やがて、40万のヘブライ人を“約束の地”へと導くため、モーゼはエジプトに戻る。ファラオになっていたラムセスにヘブライ人の退去を願うも拒否される。すると、エジプトにとって災いとなる「十の奇跡」が起こり、ラムセスはヘブライ人の退去を認めざるを得なくなるのであった。
モーゼたちはエジプトを脱出するが、ラムセス率いるエジプト軍の襲撃を受け、紅海に追い詰められてしまう。誰もが絶体絶命だと覚悟するが……。

エジプトにおける十の災いとは…
 1 水を血に変える(7:14-25)
 2 蛙を放つ(8:1-15)
 3 ぶよを放つ(8:16-19)
 4 虻を放つ(8:20-32)
 5 疫病を流行らせる(9:1-7)
 6 腫れ物を生じさせる(9:8-12)
 7 雹を降らせる(9:13-35)
 8 蝗を放つ(10:1-20)
 9 暗闇でエジプトを覆う(10:21-29)
 10 長子を皆殺しする(11章、12:29-33)

「ノア 約束の舟」と同じように、本作でのモーゼも、神に対する不信感、不安感いっぱいの泥臭い人間らしい人物像でした。現代的にリアルに描くとこうなるのでしょうね。最後まで、苦悩する主人公。
あとはやっぱりみんなが期待する海が割れるシーンですよね。本作では実は割れてません。横からゴゴゴと迫り来る海の図は、CG感がまるわかりでちょっと萎えるシーンでした。

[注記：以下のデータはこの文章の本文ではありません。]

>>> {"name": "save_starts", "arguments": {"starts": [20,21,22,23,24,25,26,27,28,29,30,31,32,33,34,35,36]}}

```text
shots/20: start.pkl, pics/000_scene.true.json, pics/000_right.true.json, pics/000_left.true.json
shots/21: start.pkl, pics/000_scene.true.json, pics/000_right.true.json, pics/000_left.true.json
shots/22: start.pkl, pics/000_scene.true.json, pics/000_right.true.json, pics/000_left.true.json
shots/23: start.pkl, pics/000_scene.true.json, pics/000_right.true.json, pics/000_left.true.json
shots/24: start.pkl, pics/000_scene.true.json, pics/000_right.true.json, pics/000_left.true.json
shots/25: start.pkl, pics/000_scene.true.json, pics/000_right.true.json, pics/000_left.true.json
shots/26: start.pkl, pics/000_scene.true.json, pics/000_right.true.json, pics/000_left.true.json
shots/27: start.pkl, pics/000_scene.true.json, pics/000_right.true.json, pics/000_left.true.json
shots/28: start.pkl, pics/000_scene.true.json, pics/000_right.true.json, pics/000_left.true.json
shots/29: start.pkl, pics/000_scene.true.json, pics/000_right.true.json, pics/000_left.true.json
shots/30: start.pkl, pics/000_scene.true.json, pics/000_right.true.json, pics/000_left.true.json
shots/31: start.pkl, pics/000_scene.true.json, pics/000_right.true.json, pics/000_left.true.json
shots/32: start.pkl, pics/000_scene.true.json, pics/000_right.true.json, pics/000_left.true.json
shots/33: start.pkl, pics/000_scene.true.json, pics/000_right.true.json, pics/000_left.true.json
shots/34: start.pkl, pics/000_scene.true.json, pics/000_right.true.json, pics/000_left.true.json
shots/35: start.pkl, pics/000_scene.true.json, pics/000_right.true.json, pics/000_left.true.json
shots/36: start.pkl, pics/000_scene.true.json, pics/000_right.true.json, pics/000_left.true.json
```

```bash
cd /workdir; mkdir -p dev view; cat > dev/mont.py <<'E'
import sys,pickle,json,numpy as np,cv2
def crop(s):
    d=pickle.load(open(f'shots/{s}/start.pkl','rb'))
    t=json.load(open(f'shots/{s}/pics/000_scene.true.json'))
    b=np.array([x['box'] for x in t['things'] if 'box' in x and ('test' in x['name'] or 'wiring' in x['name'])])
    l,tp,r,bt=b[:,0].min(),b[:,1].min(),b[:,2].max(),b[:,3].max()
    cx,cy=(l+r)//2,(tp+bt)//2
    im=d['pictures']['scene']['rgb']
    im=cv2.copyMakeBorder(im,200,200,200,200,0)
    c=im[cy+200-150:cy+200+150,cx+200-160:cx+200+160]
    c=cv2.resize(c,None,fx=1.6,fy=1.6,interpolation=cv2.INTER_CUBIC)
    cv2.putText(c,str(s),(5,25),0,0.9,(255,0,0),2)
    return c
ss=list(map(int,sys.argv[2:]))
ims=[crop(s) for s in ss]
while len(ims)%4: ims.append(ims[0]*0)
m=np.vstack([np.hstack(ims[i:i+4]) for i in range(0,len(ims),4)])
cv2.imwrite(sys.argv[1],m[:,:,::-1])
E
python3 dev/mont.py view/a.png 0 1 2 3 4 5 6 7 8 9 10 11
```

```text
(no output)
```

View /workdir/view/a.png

そして十戒を作り上げている間に行われている偶像崇拝の様子も、チラリと映すだけで、それに対しての神の怒りなんかは一切描かれてませんでした、あくまで「人間」モーゼを通しての神なんですよね。
正直に言いますと、「なるほど、こりゃ興行悪いわけだ!」とエンドロールをみて思ったのです。物凄く人を選ぶ映画だなあと。公開日の夜観にいった私ですが、私を含めた4組しか劇場に人がいませんでしたし…、なんせやっぱり端折りと説明不足が気になっちゃうんですよね。こりゃ知らない人はわかんないわーと思う部分が結構あって。
ただ私個人としては、古代エジプトとか大好きなので、それだけでワクドキが止まらないわーというのもあり(笑)
旧約聖書自体は、出エジプト記だけでなく他にも壮大な面白物語がモリモリなので、おススメです。